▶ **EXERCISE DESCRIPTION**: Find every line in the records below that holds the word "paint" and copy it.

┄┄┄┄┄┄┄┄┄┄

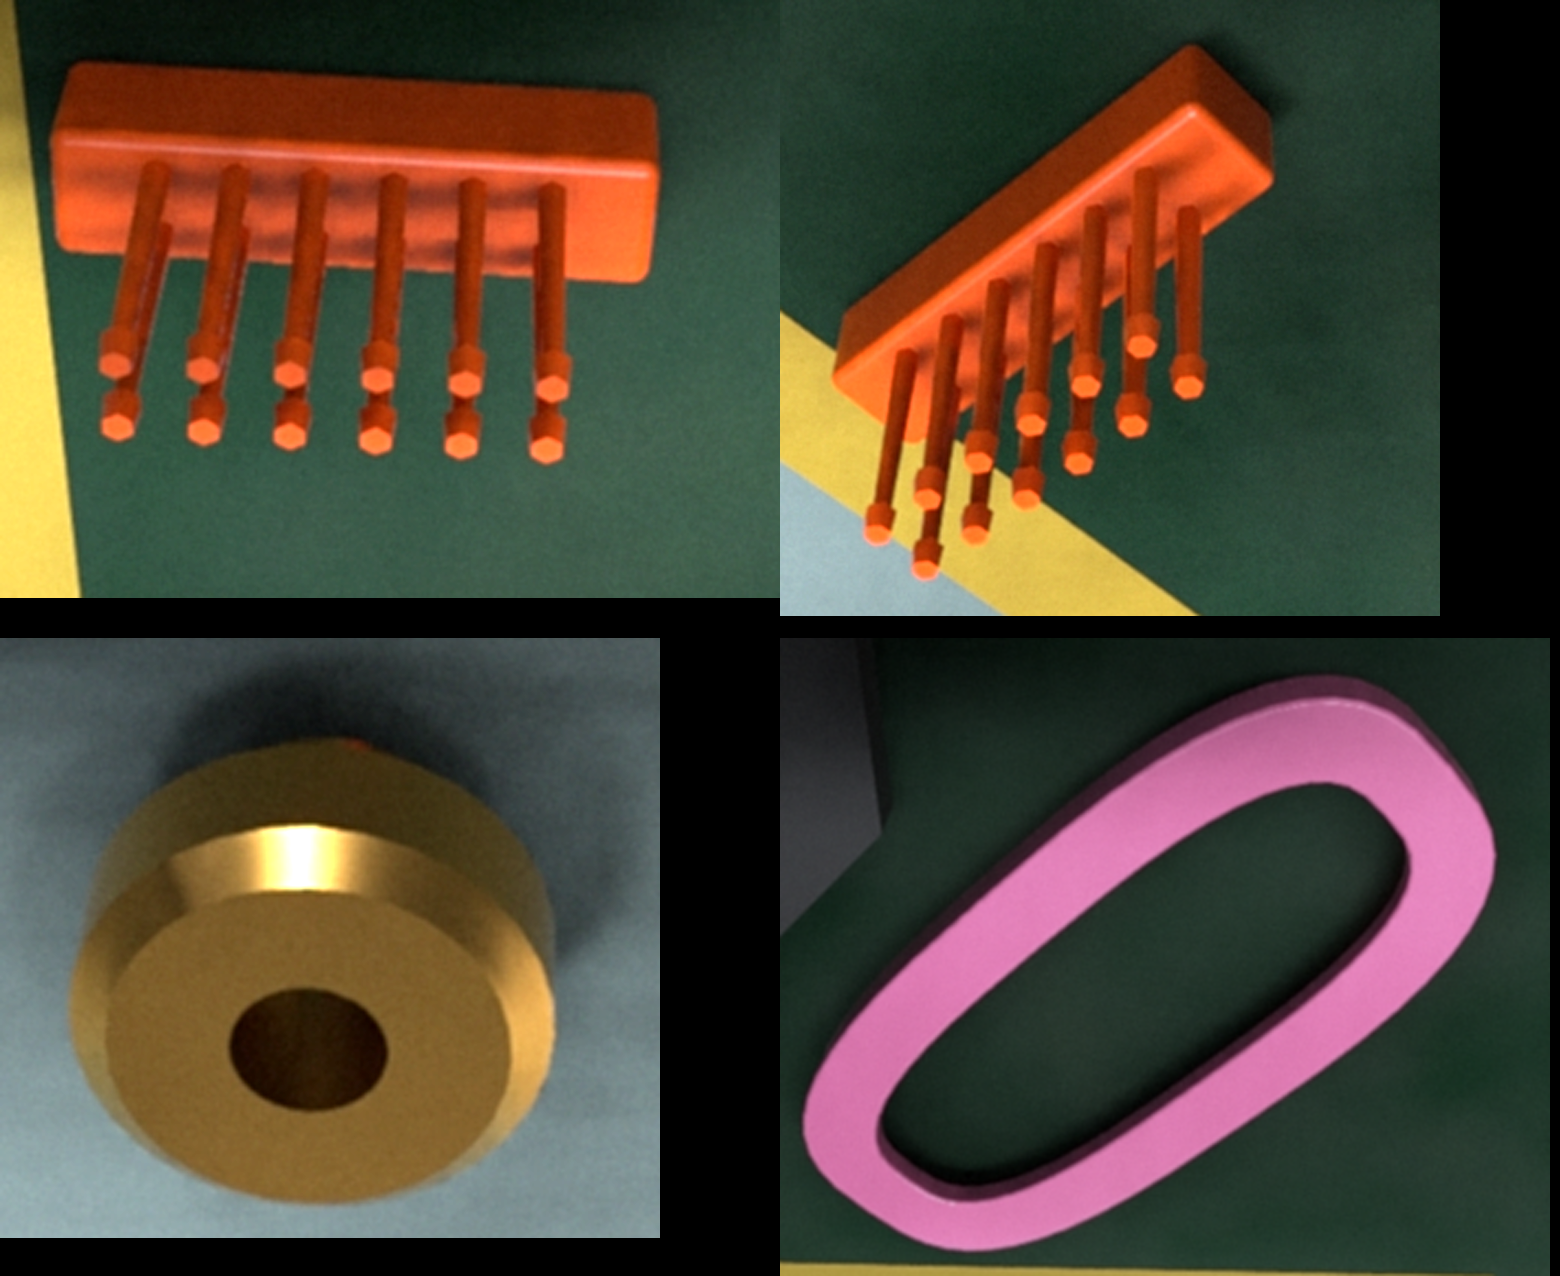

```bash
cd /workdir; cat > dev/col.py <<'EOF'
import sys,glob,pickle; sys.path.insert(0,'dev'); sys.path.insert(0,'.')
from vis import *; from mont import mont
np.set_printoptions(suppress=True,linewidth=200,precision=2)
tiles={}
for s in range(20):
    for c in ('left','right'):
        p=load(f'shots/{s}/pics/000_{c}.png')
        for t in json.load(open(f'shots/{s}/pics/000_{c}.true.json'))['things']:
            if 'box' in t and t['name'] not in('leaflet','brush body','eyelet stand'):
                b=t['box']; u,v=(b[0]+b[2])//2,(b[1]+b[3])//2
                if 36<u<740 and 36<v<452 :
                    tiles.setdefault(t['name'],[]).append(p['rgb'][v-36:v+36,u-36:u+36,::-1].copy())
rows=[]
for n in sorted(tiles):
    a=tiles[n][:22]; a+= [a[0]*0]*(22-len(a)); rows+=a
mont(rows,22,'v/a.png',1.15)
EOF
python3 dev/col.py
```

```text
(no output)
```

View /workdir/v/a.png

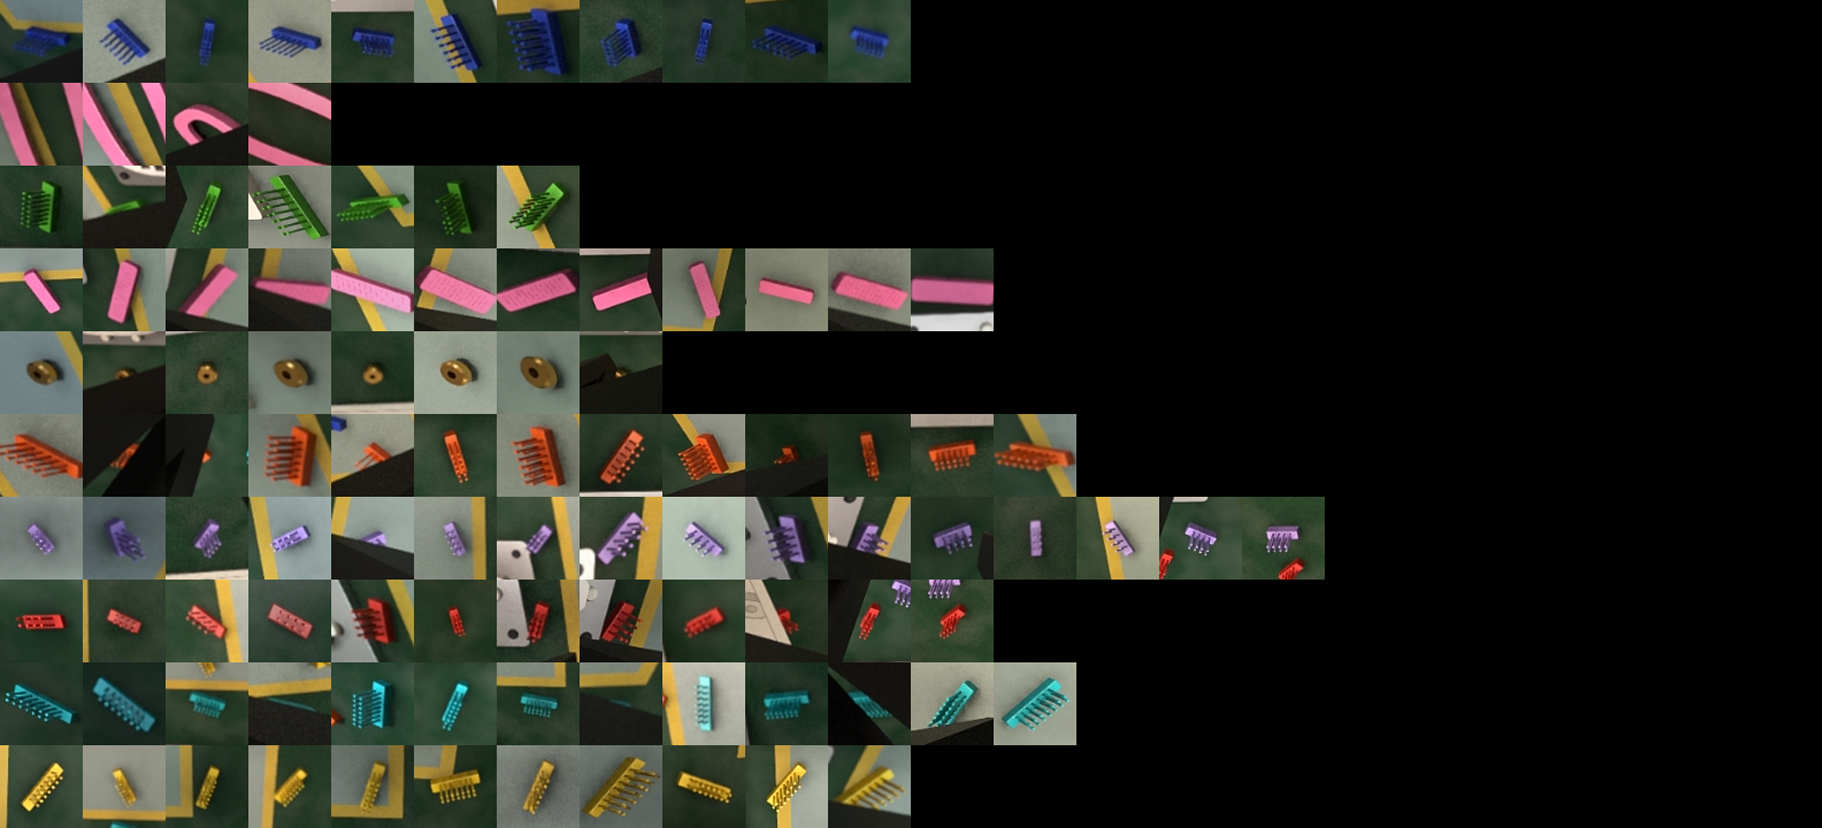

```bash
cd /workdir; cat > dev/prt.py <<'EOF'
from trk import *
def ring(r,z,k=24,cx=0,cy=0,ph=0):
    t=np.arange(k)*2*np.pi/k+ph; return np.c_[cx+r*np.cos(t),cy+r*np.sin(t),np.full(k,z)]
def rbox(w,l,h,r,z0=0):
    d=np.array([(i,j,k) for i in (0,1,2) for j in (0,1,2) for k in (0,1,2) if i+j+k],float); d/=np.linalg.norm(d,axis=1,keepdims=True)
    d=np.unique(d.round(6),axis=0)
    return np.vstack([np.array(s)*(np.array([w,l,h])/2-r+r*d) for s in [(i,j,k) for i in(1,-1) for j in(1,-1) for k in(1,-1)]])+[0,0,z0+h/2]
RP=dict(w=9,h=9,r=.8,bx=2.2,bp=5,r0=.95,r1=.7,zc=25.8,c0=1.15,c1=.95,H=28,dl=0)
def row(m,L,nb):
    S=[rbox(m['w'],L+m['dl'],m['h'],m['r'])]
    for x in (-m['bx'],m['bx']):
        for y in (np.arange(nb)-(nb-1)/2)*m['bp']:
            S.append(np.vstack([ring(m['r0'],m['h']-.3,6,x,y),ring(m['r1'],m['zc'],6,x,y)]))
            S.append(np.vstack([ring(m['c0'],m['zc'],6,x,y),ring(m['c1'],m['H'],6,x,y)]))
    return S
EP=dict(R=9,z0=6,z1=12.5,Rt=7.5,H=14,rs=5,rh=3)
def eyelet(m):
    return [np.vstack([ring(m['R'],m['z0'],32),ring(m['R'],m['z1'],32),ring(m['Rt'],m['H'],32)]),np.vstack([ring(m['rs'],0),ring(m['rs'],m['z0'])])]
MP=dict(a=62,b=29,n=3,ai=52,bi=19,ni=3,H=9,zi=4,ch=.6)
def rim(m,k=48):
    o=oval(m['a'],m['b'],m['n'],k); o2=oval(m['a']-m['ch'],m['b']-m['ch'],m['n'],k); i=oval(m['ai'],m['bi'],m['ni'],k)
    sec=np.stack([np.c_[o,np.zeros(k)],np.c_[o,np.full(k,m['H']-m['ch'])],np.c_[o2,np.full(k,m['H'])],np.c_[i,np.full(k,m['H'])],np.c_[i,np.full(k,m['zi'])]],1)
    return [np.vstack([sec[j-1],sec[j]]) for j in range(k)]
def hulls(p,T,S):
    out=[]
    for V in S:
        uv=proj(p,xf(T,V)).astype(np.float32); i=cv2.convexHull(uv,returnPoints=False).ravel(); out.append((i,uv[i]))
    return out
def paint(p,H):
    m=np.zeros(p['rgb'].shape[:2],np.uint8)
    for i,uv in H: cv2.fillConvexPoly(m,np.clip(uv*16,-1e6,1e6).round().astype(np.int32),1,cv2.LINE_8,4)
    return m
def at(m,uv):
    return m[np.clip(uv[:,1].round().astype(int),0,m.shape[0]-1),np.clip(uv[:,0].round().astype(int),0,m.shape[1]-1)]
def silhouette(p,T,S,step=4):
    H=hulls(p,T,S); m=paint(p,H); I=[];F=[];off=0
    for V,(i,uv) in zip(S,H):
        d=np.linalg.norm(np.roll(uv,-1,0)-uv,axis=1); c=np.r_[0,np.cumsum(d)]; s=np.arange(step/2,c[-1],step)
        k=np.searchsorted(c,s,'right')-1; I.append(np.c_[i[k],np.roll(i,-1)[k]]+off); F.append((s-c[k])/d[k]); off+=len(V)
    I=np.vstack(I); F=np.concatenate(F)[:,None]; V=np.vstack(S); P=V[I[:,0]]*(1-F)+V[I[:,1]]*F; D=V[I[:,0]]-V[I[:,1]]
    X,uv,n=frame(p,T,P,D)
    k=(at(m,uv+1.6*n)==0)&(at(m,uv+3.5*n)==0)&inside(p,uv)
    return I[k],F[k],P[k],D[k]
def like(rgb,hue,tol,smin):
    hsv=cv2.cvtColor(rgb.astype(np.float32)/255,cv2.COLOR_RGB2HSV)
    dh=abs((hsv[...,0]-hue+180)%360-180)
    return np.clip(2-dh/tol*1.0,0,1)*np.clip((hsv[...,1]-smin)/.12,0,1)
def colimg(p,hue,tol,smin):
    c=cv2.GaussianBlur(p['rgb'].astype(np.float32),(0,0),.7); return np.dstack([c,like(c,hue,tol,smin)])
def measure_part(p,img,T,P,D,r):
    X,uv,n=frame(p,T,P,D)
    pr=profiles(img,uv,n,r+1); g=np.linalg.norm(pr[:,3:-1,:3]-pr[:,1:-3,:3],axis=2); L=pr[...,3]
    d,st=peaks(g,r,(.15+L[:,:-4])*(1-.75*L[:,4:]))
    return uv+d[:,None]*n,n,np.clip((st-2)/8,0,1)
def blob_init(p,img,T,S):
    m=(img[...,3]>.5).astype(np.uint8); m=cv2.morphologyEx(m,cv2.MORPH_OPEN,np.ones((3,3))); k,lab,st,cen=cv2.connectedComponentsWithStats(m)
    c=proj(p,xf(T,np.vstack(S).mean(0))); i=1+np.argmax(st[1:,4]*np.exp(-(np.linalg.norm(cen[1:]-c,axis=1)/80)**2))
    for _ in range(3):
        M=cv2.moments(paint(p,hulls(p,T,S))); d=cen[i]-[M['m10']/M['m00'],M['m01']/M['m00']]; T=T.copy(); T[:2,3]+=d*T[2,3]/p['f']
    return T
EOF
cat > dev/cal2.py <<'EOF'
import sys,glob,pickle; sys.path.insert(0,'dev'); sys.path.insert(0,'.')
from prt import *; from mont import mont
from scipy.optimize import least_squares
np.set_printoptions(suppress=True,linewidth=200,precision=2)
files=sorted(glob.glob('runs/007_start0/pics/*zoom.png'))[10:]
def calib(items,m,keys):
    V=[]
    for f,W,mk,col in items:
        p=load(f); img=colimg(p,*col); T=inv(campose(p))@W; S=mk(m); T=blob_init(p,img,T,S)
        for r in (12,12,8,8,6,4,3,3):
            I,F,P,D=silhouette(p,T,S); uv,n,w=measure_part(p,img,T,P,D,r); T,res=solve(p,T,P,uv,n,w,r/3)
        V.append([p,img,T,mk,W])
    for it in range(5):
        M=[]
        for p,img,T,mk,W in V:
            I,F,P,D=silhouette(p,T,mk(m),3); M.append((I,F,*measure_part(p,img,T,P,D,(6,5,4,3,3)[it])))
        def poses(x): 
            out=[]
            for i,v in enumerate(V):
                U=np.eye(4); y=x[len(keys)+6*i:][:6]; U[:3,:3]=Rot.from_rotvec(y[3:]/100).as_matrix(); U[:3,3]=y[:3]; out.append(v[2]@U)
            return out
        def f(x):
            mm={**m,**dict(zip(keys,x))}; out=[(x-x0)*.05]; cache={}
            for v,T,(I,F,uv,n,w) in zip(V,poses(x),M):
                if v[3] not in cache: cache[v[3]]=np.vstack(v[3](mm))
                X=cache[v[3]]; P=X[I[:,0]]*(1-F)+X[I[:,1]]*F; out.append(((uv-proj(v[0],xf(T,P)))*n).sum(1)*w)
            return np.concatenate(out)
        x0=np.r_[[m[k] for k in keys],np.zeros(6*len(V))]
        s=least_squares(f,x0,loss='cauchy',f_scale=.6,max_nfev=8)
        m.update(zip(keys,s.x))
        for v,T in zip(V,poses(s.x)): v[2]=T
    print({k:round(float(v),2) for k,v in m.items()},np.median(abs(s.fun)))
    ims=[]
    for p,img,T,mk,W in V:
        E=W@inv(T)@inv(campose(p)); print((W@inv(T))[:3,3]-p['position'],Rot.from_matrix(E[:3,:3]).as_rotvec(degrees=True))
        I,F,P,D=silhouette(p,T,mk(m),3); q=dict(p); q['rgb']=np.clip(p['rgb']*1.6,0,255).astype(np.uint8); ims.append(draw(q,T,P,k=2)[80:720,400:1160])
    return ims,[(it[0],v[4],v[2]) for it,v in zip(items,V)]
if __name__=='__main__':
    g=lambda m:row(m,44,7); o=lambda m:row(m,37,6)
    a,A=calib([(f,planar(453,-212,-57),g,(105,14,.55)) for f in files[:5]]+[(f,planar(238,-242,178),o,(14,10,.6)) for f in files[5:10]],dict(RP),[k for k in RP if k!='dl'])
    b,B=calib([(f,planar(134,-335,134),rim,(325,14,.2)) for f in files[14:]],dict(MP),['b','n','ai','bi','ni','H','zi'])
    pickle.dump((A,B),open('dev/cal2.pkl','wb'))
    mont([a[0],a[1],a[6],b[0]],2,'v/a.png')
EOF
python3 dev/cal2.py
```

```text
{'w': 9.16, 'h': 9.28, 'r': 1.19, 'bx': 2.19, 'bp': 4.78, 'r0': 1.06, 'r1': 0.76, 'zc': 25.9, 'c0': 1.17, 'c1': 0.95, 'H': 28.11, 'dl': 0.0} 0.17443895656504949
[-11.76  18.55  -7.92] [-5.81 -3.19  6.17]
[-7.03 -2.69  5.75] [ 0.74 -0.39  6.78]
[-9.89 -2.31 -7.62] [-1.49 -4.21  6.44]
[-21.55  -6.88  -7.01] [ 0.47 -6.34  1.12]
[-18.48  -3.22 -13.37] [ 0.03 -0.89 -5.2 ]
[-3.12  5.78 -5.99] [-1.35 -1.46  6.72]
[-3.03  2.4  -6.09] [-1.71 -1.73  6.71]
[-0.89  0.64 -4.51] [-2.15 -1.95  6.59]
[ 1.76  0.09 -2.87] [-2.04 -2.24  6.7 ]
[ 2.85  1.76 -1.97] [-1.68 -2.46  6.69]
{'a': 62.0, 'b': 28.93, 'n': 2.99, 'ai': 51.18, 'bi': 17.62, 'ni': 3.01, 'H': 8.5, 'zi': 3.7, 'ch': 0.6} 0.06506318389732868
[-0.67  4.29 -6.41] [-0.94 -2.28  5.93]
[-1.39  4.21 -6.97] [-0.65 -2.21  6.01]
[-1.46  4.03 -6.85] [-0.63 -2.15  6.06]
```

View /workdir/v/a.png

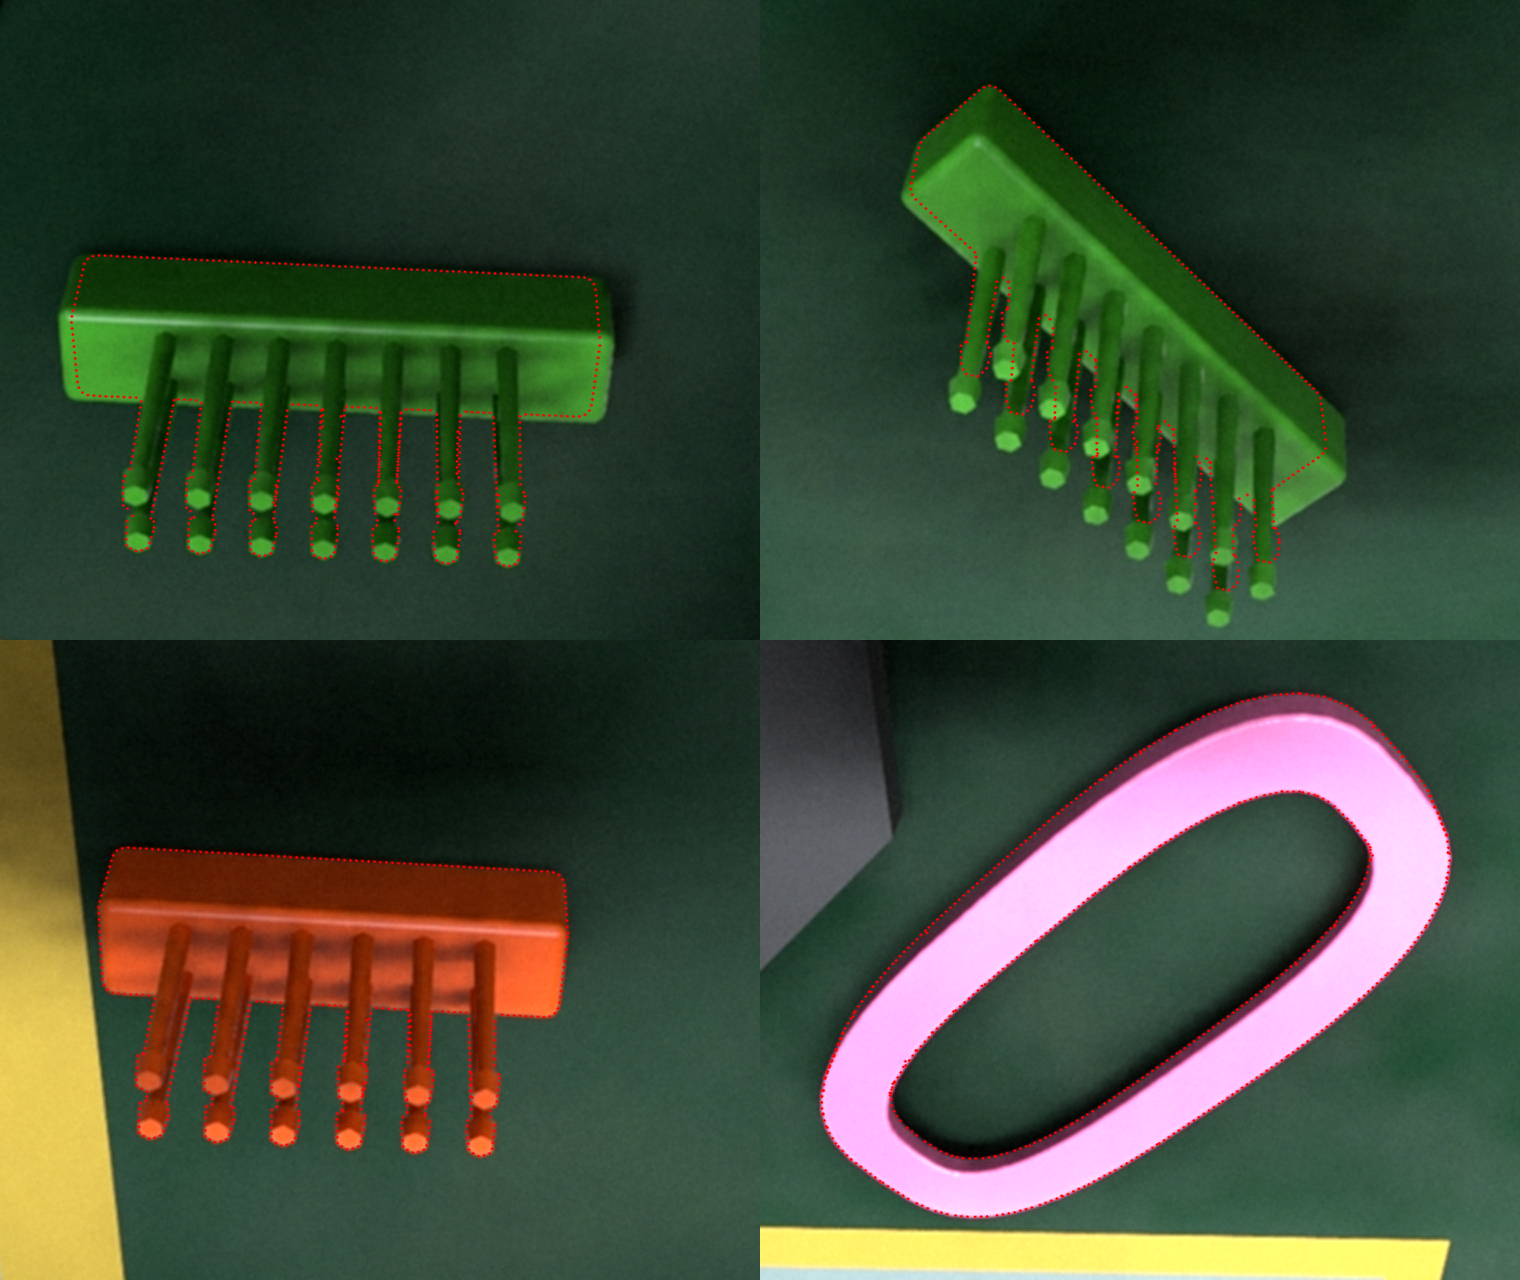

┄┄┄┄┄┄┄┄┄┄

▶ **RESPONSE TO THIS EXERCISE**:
def paint(p,H):
    H=hulls(p,T,S); m=paint(p,H); I=[];F=[];off=0
        M=cv2.moments(paint(p,hulls(p,T,S))); d=cen[i]-[M['m10']/M['m00'],M['m01']/M['m00']]; T=T.copy(); T[:2,3]+=d*T[2,3]/p['f']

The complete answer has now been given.